Из-за постоянной стрельбы в боевом отделении скапливались пороховые газы. Зимой вентиляторы успевали выбрасывать их, но в тёплое время года не справлялись. Внезапно, команда заряжающему "Осколочный!" осталась без ответа. Предполагалось, что он будет говорить "Так точно, осколочный", но чаще просто выкрикивал "Есть!". Сейчас же – ни слова, тишина.
Лаптуров пихнул его локтем и повторил "Осколочный!". Ответа не было. Он обернулся и увидел, что боец, надышавшийся паров кордита, лежит без сознания на боеукладке. Редко кто мог не свалиться на его месте в жарком бою. Заряжающий постоянно таскал снаряды, а ещё дальше всех сидел от люков. Первым должен был выходить или мехвод, или командир, из-за этого заряжающий постоянно был в таком напряжении, какого другие члены экипажа не испытывали.
Полковник свесился вниз, растормошил заряжающего и втянул обратно в кресло. Потом открыл главный люк, чтобы проветрить машину – хотя понимал, что каждая секунда, пока он не у прицела, даёт фашистам шанс подстрелить их. Осознание этого вылетело у него из головы вместе с зубодробительным ударом, сотрясшим весь танк. Долгое мгновение он думал, что в них попал убийственный 88 мм[207]207
88-мм снаряд орудия PaK 43 поражал все танки того времени на всей дистанции прицельного огня. На 2000 м бронебойный пробивал 120 мм брони, подкалиберный – 150. Но всех модификаций было выпущено несколько менее 1000 штук, и вероятность, что крупнокалиберная зенитка или ПТО окажется в прикрытии у потрёпанного батальона... у страха глаза велики.
[Закрыть]. Остальные, похоже, решили так же, и рванули наружу. Лаптуров порадовался, что на мгновение раньше распахнул люк.
Высунувшись наружу, он увидел, что дело обстоит совсем иначе. Т-34 протаранил "четвёрку", возникшую прямо перед ним, врезавшись той под башню. Орудии немца было повёрнуто на них, но от удара его сорвало с откатников, и длинный ствол смотрел вкось, упираясь дульным тормозом в броню. Из командирского люка вылез фашист и вытаращился на внезапный русский танк. Потом до него дошло, что случилось, и он потянулся к пулемёту, закреплённому на обечайке. Полковник не мог не вспомнить, что дорогих гостей, по старому русскому обычаю, надо встречать самым лучшим. Включая незваных. Мой ТТ-33 – прекрасный пистолет, а значит, в самый раз, и разрядил магазин в голову и плечи фрица. Обычай соблюдён, подумал он, когда тушка фашиста рухнула обратно внутрь.
– Бронебойный!
– Есть!
– Огонь!
И Т.IV вспыхнул ярким, соломенно-синеватым пламенем синтетического бензина.
Между русскими и немецкими танками кое-где оставалось не более сотни метров. Никакого манёвра, никакой тактики. Машины выискивали друг друга в дыму и пыли, и тот, кто успевал выстрелить первым, жил дольше. Танки сошлись в настоящей резне, сближаясь, стреляя и умирая.
Всё горело. Над полем битвы повисло неописуемое зловоние. Повсюду были дым, пыль и огонь, казалось, наступили сумерки. Радиосвязь не работала. Кто-то начал передачу и, видимо, внезапно был убит. Радиостанция осталась на канале и задавила эфир. Переключение на резервный канал требовало времени, но когда тут отвлекаться?

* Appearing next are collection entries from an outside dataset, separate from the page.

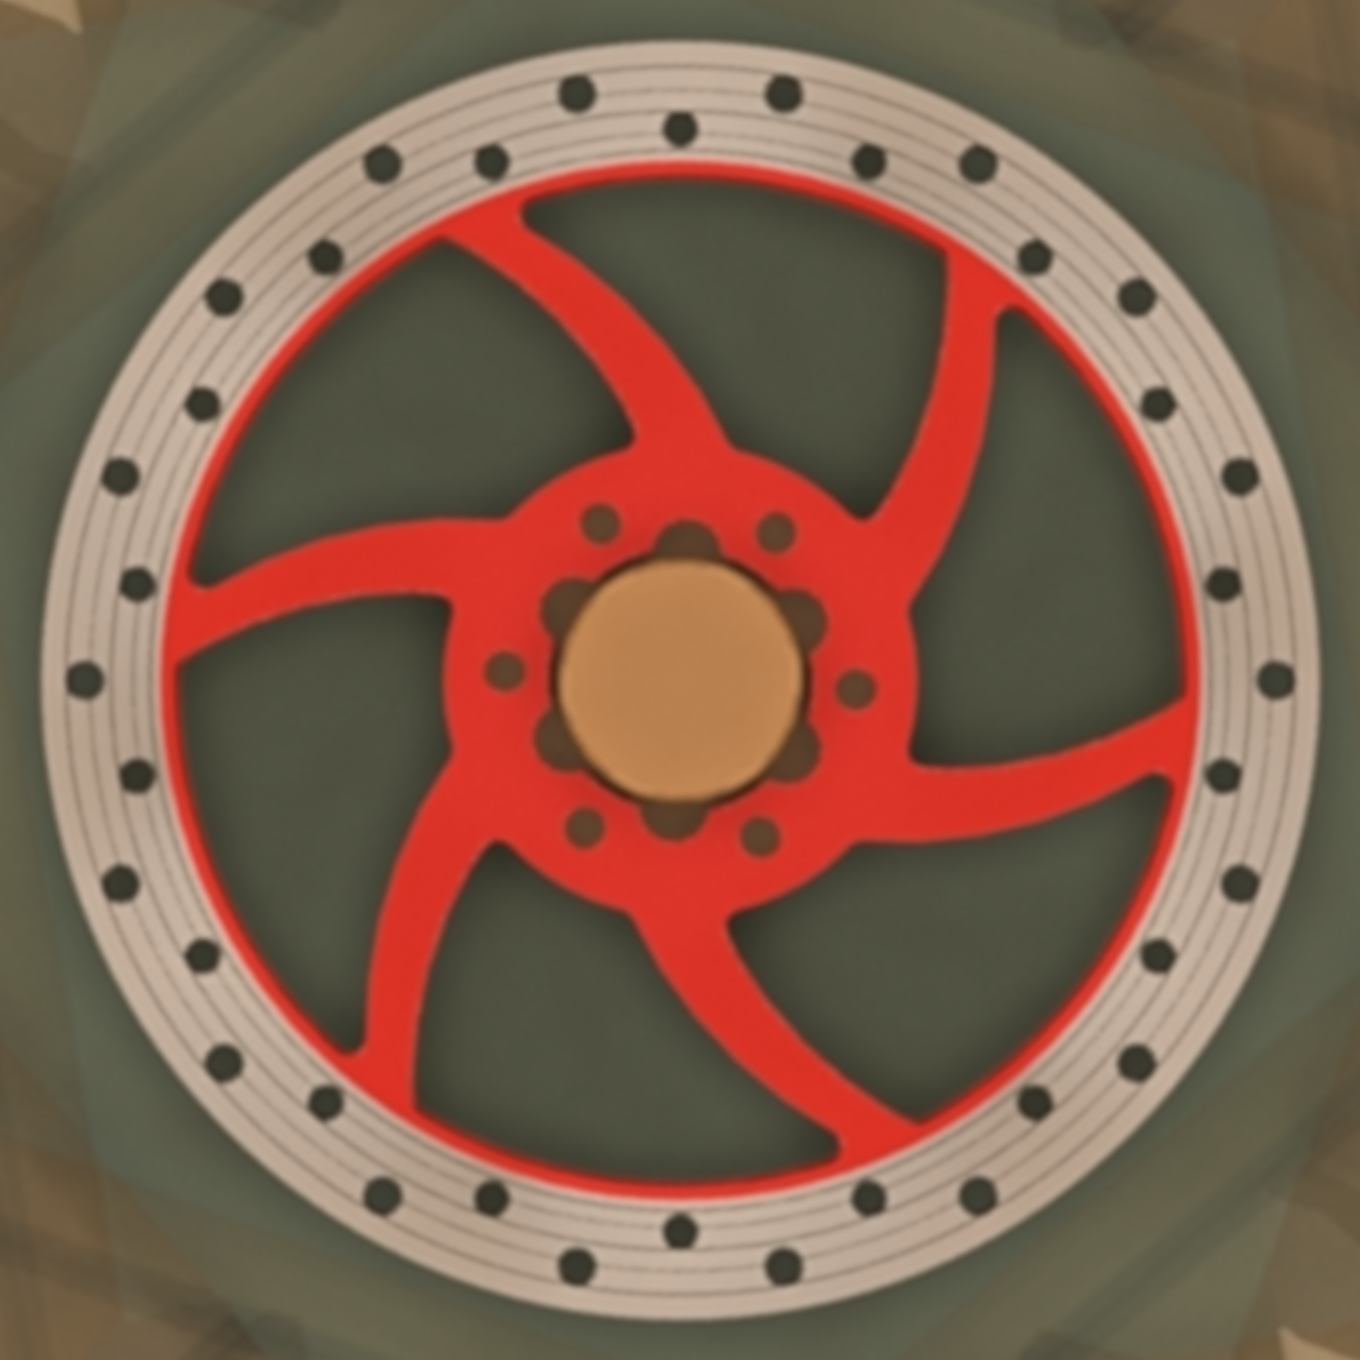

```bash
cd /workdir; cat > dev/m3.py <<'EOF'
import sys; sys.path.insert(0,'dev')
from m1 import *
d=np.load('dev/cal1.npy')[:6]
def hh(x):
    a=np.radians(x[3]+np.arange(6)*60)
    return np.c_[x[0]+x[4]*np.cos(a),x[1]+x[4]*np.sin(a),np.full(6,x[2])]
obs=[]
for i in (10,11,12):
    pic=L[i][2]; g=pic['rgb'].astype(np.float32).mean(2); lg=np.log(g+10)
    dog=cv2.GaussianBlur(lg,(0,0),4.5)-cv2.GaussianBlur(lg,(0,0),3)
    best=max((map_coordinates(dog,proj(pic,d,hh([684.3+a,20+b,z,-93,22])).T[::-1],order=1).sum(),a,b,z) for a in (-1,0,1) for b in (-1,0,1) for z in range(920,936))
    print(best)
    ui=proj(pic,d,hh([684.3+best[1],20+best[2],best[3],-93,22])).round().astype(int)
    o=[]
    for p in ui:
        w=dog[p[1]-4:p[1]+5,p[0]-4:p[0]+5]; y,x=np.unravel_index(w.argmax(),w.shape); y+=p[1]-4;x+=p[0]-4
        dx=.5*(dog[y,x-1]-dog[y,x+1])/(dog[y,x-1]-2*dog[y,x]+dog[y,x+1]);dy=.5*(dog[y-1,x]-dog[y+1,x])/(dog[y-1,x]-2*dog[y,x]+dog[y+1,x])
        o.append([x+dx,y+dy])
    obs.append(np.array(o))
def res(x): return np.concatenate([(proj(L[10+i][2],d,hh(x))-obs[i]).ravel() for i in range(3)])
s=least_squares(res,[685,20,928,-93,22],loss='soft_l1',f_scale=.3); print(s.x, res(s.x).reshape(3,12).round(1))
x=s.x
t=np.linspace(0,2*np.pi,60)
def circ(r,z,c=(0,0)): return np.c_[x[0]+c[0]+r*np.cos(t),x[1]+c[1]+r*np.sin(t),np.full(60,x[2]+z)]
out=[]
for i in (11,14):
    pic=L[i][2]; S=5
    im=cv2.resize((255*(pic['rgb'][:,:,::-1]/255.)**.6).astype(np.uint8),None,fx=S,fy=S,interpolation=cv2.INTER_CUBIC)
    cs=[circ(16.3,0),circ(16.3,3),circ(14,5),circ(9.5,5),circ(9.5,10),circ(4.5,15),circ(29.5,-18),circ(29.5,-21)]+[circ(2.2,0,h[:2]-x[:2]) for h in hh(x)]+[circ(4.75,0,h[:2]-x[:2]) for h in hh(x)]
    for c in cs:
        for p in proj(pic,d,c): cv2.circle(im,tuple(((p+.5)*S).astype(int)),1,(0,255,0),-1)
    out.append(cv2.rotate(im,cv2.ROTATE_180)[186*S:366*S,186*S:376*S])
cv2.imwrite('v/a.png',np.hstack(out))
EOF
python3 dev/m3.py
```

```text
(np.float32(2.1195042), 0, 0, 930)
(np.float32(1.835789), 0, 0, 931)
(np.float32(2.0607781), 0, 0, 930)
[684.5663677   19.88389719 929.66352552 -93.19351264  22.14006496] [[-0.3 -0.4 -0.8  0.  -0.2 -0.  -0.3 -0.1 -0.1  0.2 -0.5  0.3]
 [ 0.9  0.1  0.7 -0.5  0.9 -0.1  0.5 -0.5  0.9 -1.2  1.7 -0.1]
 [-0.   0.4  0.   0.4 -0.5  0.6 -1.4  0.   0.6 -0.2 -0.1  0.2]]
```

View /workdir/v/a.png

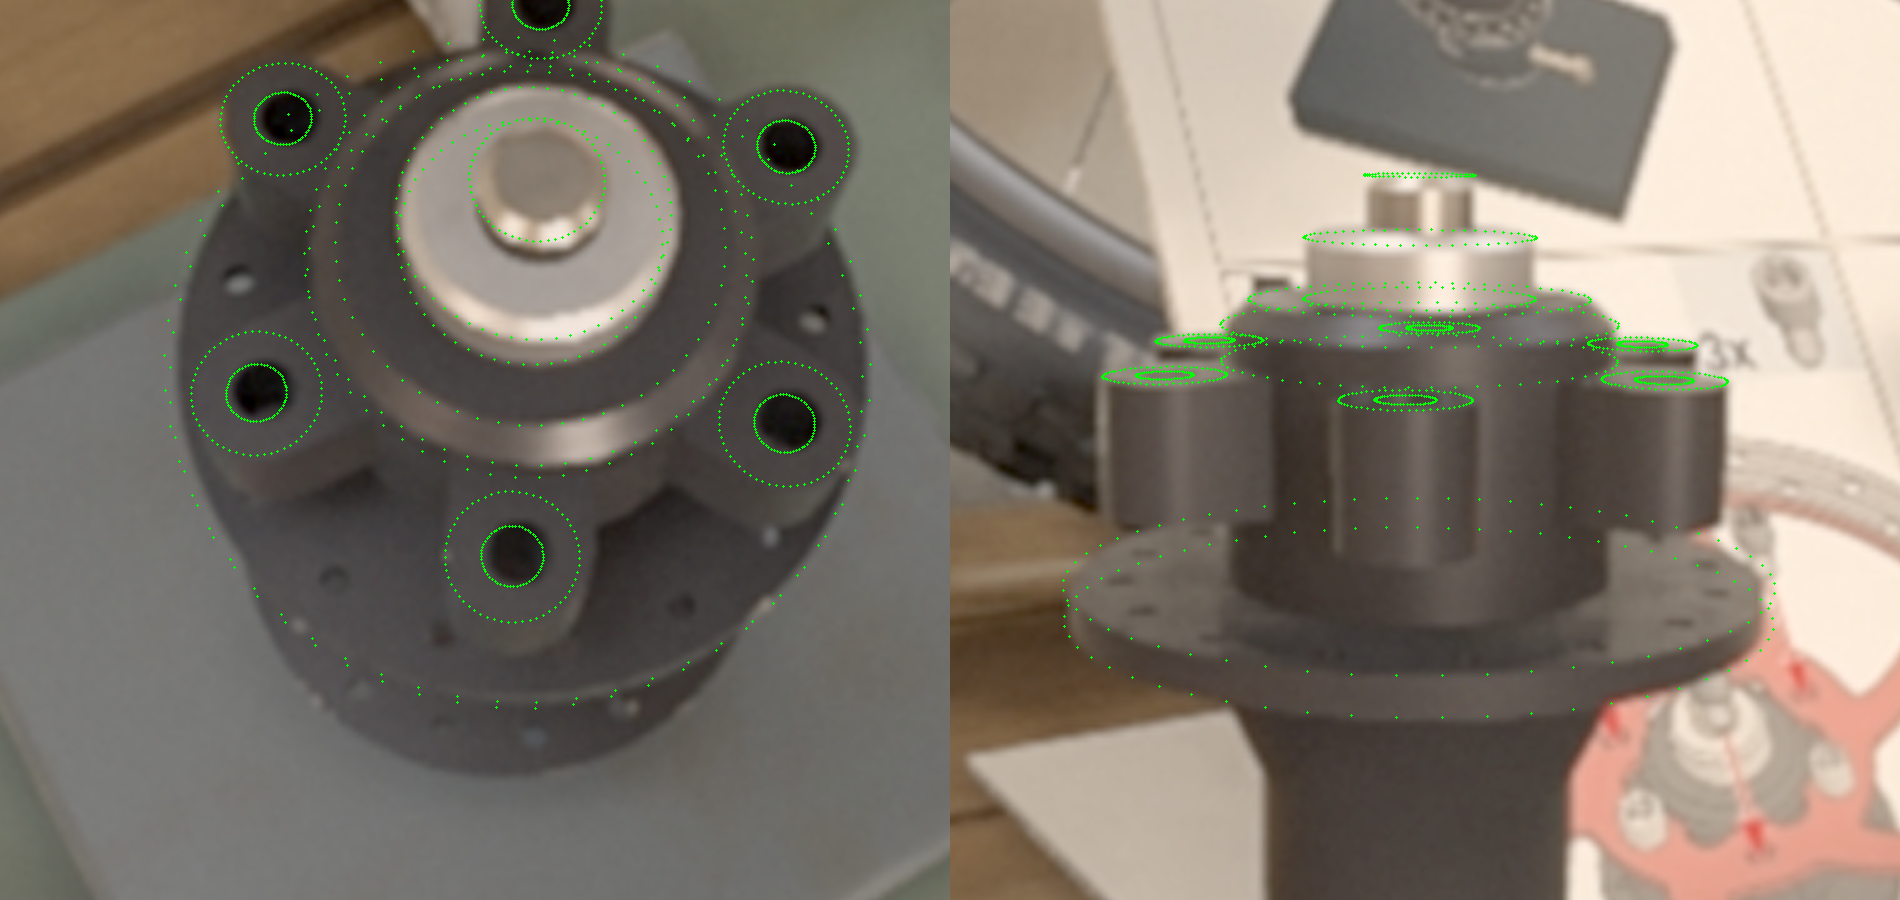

В этот момент подбили и танк Лаптурова. Снаряд, прилетевший из сплошной дымной пелены, ударил сбоку, снёся ленивец и передний каток. Мехвод успел удержать машину от разворота на месте. Команда покинула танк, несмотря на то, что он не загорелся, и укрылась в ближайшей воронке. Ремонтом сейчас всё равно нельзя было заняться. Если вас подбили, и танк остановился, немедленно покиньте его. Даже если вас не уничтожили, следующий снаряд может оказаться последним. Экипаж залёг, готовый отстреливаться. Но никто не спешил добивать повреждённый танк. Рядом скороговоркой трещали автоматы десантников. Они выборочно стреляли по фашистам, покидающим свои машины в попытках отступить. Наконец, всё стихло. Полковник смог собрать бригаду для перегруппировки. День был удачным – из шестидесяти пяти танков сорок оставались на ходу, а почти все команды подбитых или уничтоженных уцелели. Бой шёл всего десять минут.
Лаптуров знал, что это только половина сражения. Хребет немцам они уже сломали, но танки, приняв первый удар, прикрыли отступление остальных сил к оврагам, где они уже наверняка окапываются для обороны. Выкорчевывать их оттуда – задача тяжёлая и не для его бригады, но... он выбрал другой танк и начал готовиться к атаке.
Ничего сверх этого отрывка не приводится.